コアタイムが終わりかける夜0時、町の中心にて暫定長会議が始まった。

村長になってしまった俺はそれらしいメンバーを集めて今夜の成果と対策をしなければならない。

「まずは産業担当、ロドリコ君。」

「うっす、製鉄施設までは完成したっすけど資材は木炭と硫黄と宝石以外は枯渇したっす。今から集めると泥沼の夜更かしになるっすよ。」うむむ、と周囲から唸り声が響く。ここでひとつ区切りを付けなければ学業や仕事のある人間は現実でえらい目に合うので今日これ以上の資材確保は難しい。


「次、防衛担当、SIVAさん。」呼ばれたSIVAさんは美人さんのエルフなのに大きなあくびをし美人台無し。

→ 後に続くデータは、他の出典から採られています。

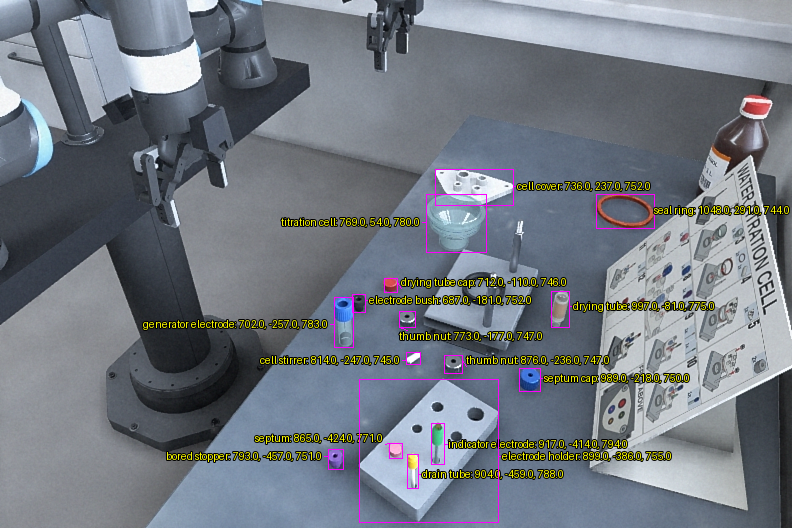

「ぐあーねみぃ、時間が無かったから地雷作成を切り上げて石壁作成に集中した、南側の要塞も完成してないから村の壁はほぼ完成だが防御力はイマイチ、火薬は倉庫に貯蔵、明日頑張ろうぜ。」と手をヒラヒラさせながら寝転がるモーションを取った後に「寝落ちしそー!おやすみー。」と発言をしてからログアウトしていった。


「次は農場管理のタージリンさん。」

「とりあえずは綿畑と大麦畑の拡大が完了だな、資材として優秀なコーンと麻は次回に見送るぞ。産業担当殿には次回に繊維工房を作って頂こうか。」と麦藁帽子をかぶったトロルの大男は笑顔で答えた。

「どの道、風車と機織り機は必要になるっすね。大規模な村になるなら川の近くのが良かったかもっす。」

とロドリコは割りと効率厨らしい発言をするが、こいつは間違いなく効率厨である。


「つぎー、副村長。」と俺は投げやりに発言を求める。この村のマイナスコストは間違いなくこいつだが、文化とか愛着みたいなものを考慮すると集客力としての効果はあるんだろうか。

「はーい、一番かわいくなかった工房をお花だらけにしましたー。お花を外から取ってくるのは時間がかかるのでお花畑が欲しいでーす。」と発言、お花畑はお前の頭の中だぞ。という突っ込みは堪えて、農場担当のタージリンさんの顔を伺う。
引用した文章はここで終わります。